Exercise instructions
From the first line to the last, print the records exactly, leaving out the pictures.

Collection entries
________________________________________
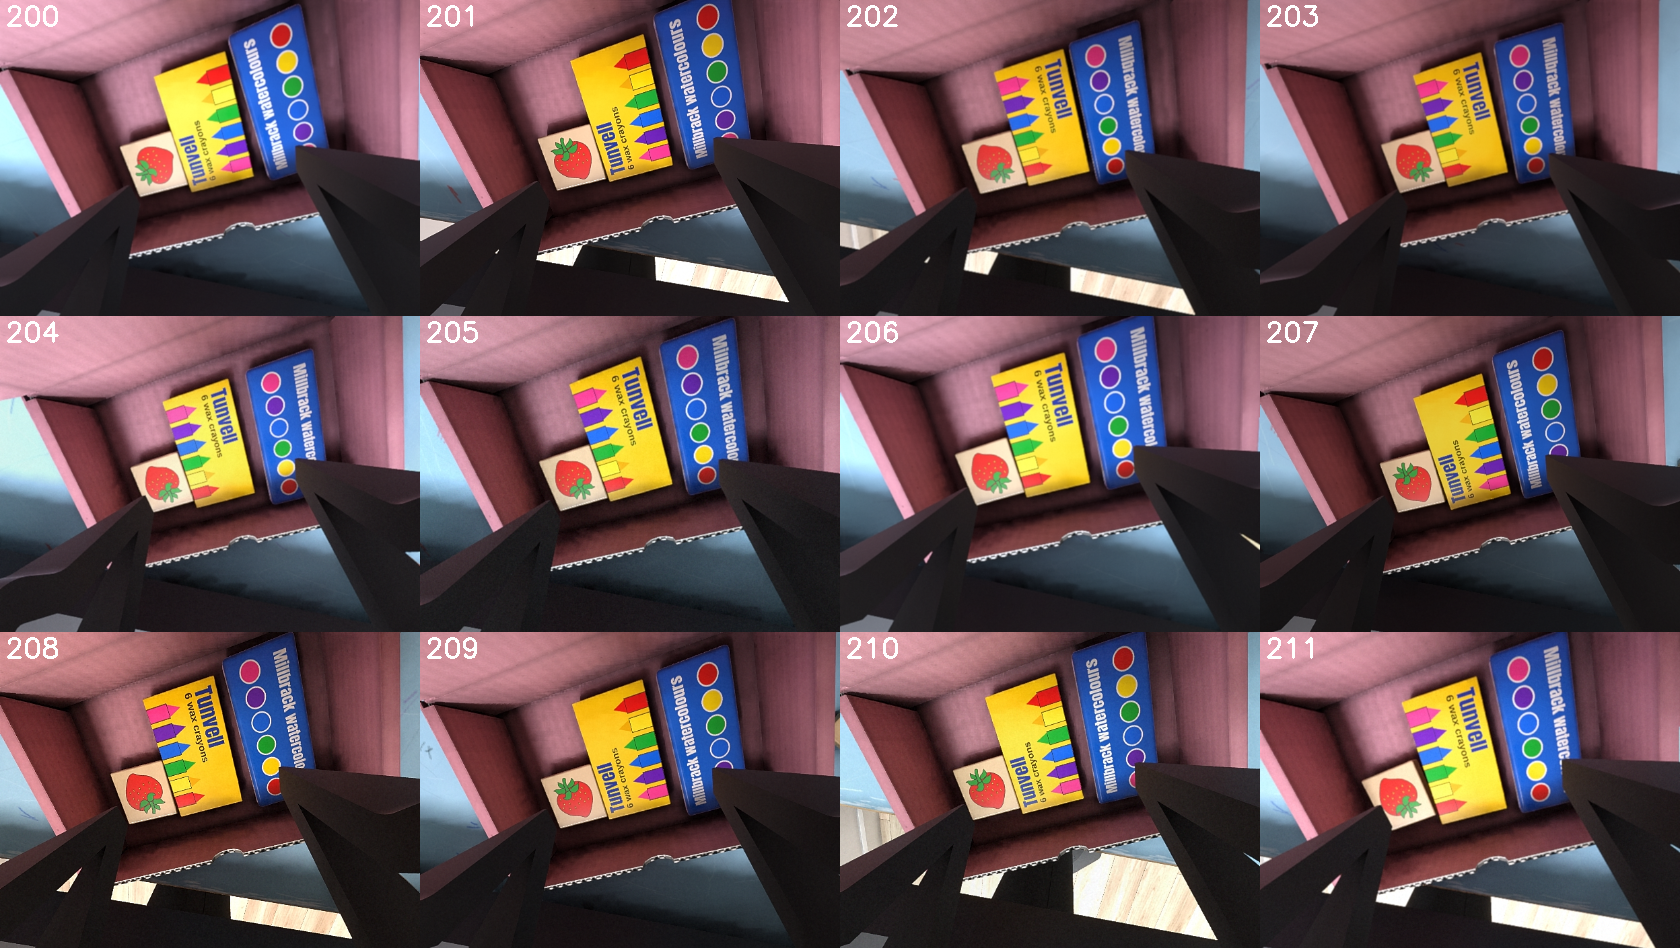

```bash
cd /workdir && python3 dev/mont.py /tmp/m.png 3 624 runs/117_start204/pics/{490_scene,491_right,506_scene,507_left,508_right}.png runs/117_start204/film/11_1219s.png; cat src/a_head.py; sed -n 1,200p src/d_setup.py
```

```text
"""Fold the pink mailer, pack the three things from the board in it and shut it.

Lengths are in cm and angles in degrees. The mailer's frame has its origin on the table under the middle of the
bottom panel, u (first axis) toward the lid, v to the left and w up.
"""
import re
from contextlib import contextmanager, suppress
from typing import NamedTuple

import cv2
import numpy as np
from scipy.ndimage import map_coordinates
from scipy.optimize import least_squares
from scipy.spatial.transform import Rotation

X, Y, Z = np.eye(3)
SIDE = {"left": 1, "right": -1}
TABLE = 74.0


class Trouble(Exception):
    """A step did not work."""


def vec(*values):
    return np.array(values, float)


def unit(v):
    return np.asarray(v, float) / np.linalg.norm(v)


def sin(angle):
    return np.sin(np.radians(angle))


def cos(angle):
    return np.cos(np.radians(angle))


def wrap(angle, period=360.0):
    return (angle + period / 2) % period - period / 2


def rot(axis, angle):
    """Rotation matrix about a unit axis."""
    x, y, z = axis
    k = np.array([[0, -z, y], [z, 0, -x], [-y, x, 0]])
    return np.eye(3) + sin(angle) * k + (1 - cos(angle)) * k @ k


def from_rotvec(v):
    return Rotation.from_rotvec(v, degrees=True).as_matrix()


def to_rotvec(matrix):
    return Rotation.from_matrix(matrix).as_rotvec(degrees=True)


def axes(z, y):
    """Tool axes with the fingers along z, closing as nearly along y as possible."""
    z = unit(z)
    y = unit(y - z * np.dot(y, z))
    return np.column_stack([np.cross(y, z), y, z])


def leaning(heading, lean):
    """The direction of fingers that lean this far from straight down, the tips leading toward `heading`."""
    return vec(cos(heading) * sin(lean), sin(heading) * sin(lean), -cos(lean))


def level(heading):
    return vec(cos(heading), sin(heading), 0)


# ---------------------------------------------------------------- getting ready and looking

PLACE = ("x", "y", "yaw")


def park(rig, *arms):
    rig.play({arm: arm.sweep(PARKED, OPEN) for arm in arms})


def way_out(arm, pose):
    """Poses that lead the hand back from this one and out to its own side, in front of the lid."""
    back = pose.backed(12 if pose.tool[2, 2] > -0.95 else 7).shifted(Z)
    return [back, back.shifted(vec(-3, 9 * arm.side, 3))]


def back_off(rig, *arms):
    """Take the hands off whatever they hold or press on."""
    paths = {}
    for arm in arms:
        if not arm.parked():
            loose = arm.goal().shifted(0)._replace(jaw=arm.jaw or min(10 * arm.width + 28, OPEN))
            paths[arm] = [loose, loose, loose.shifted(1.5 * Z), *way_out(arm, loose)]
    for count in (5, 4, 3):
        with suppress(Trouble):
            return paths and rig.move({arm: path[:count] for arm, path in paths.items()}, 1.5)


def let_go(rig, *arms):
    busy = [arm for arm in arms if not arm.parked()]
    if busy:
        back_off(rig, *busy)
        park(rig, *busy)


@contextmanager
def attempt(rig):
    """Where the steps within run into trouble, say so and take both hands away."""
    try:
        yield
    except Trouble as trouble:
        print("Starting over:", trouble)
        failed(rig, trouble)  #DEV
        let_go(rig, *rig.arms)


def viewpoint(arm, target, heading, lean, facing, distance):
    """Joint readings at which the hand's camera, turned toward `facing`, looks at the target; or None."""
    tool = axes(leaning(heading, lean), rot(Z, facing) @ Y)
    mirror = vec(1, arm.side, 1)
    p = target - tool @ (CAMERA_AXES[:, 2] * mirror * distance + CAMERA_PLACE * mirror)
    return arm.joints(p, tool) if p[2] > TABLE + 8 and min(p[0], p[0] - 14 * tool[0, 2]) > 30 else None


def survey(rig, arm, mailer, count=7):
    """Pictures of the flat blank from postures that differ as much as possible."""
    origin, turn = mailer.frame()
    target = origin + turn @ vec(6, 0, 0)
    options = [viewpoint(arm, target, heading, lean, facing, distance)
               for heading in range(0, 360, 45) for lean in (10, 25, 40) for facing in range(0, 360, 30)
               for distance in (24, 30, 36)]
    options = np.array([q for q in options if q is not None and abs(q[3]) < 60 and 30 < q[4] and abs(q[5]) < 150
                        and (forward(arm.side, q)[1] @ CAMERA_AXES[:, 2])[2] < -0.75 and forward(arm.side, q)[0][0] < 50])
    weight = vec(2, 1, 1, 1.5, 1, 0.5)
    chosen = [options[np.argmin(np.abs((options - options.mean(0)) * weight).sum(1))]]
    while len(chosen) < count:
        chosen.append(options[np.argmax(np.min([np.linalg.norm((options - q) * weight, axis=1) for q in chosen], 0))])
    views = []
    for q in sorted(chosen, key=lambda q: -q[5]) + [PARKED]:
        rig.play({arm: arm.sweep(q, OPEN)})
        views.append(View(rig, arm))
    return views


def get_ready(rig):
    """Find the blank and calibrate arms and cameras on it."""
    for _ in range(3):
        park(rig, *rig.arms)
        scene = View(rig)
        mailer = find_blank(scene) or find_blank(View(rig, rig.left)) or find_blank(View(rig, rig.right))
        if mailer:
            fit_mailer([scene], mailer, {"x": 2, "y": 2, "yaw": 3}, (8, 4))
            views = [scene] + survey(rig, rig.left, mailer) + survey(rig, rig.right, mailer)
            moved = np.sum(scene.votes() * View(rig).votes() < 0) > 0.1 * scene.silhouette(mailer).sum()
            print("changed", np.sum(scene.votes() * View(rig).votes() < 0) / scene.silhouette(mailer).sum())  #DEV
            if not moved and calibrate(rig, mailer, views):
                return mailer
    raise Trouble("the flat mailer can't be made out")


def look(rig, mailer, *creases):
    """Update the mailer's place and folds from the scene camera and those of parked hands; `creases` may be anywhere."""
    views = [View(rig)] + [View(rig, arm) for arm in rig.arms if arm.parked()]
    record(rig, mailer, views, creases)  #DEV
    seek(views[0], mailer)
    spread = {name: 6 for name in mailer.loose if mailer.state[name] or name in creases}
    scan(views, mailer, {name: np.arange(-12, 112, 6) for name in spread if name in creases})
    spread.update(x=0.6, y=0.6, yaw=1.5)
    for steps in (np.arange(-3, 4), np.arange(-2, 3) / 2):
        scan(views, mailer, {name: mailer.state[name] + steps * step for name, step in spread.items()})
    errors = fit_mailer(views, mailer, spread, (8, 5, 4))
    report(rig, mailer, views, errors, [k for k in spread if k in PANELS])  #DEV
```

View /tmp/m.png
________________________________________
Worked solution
```bash
cd /workdir && python3 dev/mont.py /tmp/m.png 3 624 runs/117_start204/pics/{490_scene,491_right,506_scene,507_left,508_right}.png runs/117_start204/film/11_1219s.png; cat src/a_head.py; sed -n 1,200p src/d_setup.py
```

```text
"""Fold the pink mailer, pack the three things from the board in it and shut it.

Lengths are in cm and angles in degrees. The mailer's frame has its origin on the table under the middle of the
bottom panel, u (first axis) toward the lid, v to the left and w up.
"""
import re
from contextlib import contextmanager, suppress
from typing import NamedTuple

import cv2
import numpy as np
from scipy.ndimage import map_coordinates
from scipy.optimize import least_squares
from scipy.spatial.transform import Rotation

X, Y, Z = np.eye(3)
SIDE = {"left": 1, "right": -1}
TABLE = 74.0


class Trouble(Exception):
    """A step did not work."""


def vec(*values):
    return np.array(values, float)


def unit(v):
    return np.asarray(v, float) / np.linalg.norm(v)


def sin(angle):
    return np.sin(np.radians(angle))


def cos(angle):
    return np.cos(np.radians(angle))


def wrap(angle, period=360.0):
    return (angle + period / 2) % period - period / 2


def rot(axis, angle):
    """Rotation matrix about a unit axis."""
    x, y, z = axis
    k = np.array([[0, -z, y], [z, 0, -x], [-y, x, 0]])
    return np.eye(3) + sin(angle) * k + (1 - cos(angle)) * k @ k


def from_rotvec(v):
    return Rotation.from_rotvec(v, degrees=True).as_matrix()


def to_rotvec(matrix):
    return Rotation.from_matrix(matrix).as_rotvec(degrees=True)


def axes(z, y):
    """Tool axes with the fingers along z, closing as nearly along y as possible."""
    z = unit(z)
    y = unit(y - z * np.dot(y, z))
    return np.column_stack([np.cross(y, z), y, z])


def leaning(heading, lean):
    """The direction of fingers that lean this far from straight down, the tips leading toward `heading`."""
    return vec(cos(heading) * sin(lean), sin(heading) * sin(lean), -cos(lean))


def level(heading):
    return vec(cos(heading), sin(heading), 0)


# ---------------------------------------------------------------- getting ready and looking

PLACE = ("x", "y", "yaw")


def park(rig, *arms):
    rig.play({arm: arm.sweep(PARKED, OPEN) for arm in arms})


def way_out(arm, pose):
    """Poses that lead the hand back from this one and out to its own side, in front of the lid."""
    back = pose.backed(12 if pose.tool[2, 2] > -0.95 else 7).shifted(Z)
    return [back, back.shifted(vec(-3, 9 * arm.side, 3))]


def back_off(rig, *arms):
    """Take the hands off whatever they hold or press on."""
    paths = {}
    for arm in arms:
        if not arm.parked():
            loose = arm.goal().shifted(0)._replace(jaw=arm.jaw or min(10 * arm.width + 28, OPEN))
            paths[arm] = [loose, loose, loose.shifted(1.5 * Z), *way_out(arm, loose)]
    for count in (5, 4, 3):
        with suppress(Trouble):
            return paths and rig.move({arm: path[:count] for arm, path in paths.items()}, 1.5)


def let_go(rig, *arms):
    busy = [arm for arm in arms if not arm.parked()]
    if busy:
        back_off(rig, *busy)
        park(rig, *busy)


@contextmanager
def attempt(rig):
    """Where the steps within run into trouble, say so and take both hands away."""
    try:
        yield
    except Trouble as trouble:
        print("Starting over:", trouble)
        failed(rig, trouble)  #DEV
        let_go(rig, *rig.arms)


def viewpoint(arm, target, heading, lean, facing, distance):
    """Joint readings at which the hand's camera, turned toward `facing`, looks at the target; or None."""
    tool = axes(leaning(heading, lean), rot(Z, facing) @ Y)
    mirror = vec(1, arm.side, 1)
    p = target - tool @ (CAMERA_AXES[:, 2] * mirror * distance + CAMERA_PLACE * mirror)
    return arm.joints(p, tool) if p[2] > TABLE + 8 and min(p[0], p[0] - 14 * tool[0, 2]) > 30 else None


def survey(rig, arm, mailer, count=7):
    """Pictures of the flat blank from postures that differ as much as possible."""
    origin, turn = mailer.frame()
    target = origin + turn @ vec(6, 0, 0)
    options = [viewpoint(arm, target, heading, lean, facing, distance)
               for heading in range(0, 360, 45) for lean in (10, 25, 40) for facing in range(0, 360, 30)
               for distance in (24, 30, 36)]
    options = np.array([q for q in options if q is not None and abs(q[3]) < 60 and 30 < q[4] and abs(q[5]) < 150
                        and (forward(arm.side, q)[1] @ CAMERA_AXES[:, 2])[2] < -0.75 and forward(arm.side, q)[0][0] < 50])
    weight = vec(2, 1, 1, 1.5, 1, 0.5)
    chosen = [options[np.argmin(np.abs((options - options.mean(0)) * weight).sum(1))]]
    while len(chosen) < count:
        chosen.append(options[np.argmax(np.min([np.linalg.norm((options - q) * weight, axis=1) for q in chosen], 0))])
    views = []
    for q in sorted(chosen, key=lambda q: -q[5]) + [PARKED]:
        rig.play({arm: arm.sweep(q, OPEN)})
        views.append(View(rig, arm))
    return views


def get_ready(rig):
    """Find the blank and calibrate arms and cameras on it."""
    for _ in range(3):
        park(rig, *rig.arms)
        scene = View(rig)
        mailer = find_blank(scene) or find_blank(View(rig, rig.left)) or find_blank(View(rig, rig.right))
        if mailer:
            fit_mailer([scene], mailer, {"x": 2, "y": 2, "yaw": 3}, (8, 4))
            views = [scene] + survey(rig, rig.left, mailer) + survey(rig, rig.right, mailer)
            moved = np.sum(scene.votes() * View(rig).votes() < 0) > 0.1 * scene.silhouette(mailer).sum()
            print("changed", np.sum(scene.votes() * View(rig).votes() < 0) / scene.silhouette(mailer).sum())  #DEV
            if not moved and calibrate(rig, mailer, views):
                return mailer
    raise Trouble("the flat mailer can't be made out")


def look(rig, mailer, *creases):
    """Update the mailer's place and folds from the scene camera and those of parked hands; `creases` may be anywhere."""
    views = [View(rig)] + [View(rig, arm) for arm in rig.arms if arm.parked()]
    record(rig, mailer, views, creases)  #DEV
    seek(views[0], mailer)
    spread = {name: 6 for name in mailer.loose if mailer.state[name] or name in creases}
    scan(views, mailer, {name: np.arange(-12, 112, 6) for name in spread if name in creases})
    spread.update(x=0.6, y=0.6, yaw=1.5)
    for steps in (np.arange(-3, 4), np.arange(-2, 3) / 2):
        scan(views, mailer, {name: mailer.state[name] + steps * step for name, step in spread.items()})
    errors = fit_mailer(views, mailer, spread, (8, 5, 4))
    report(rig, mailer, views, errors, [k for k in spread if k in PANELS])  #DEV
```

View /tmp/m.png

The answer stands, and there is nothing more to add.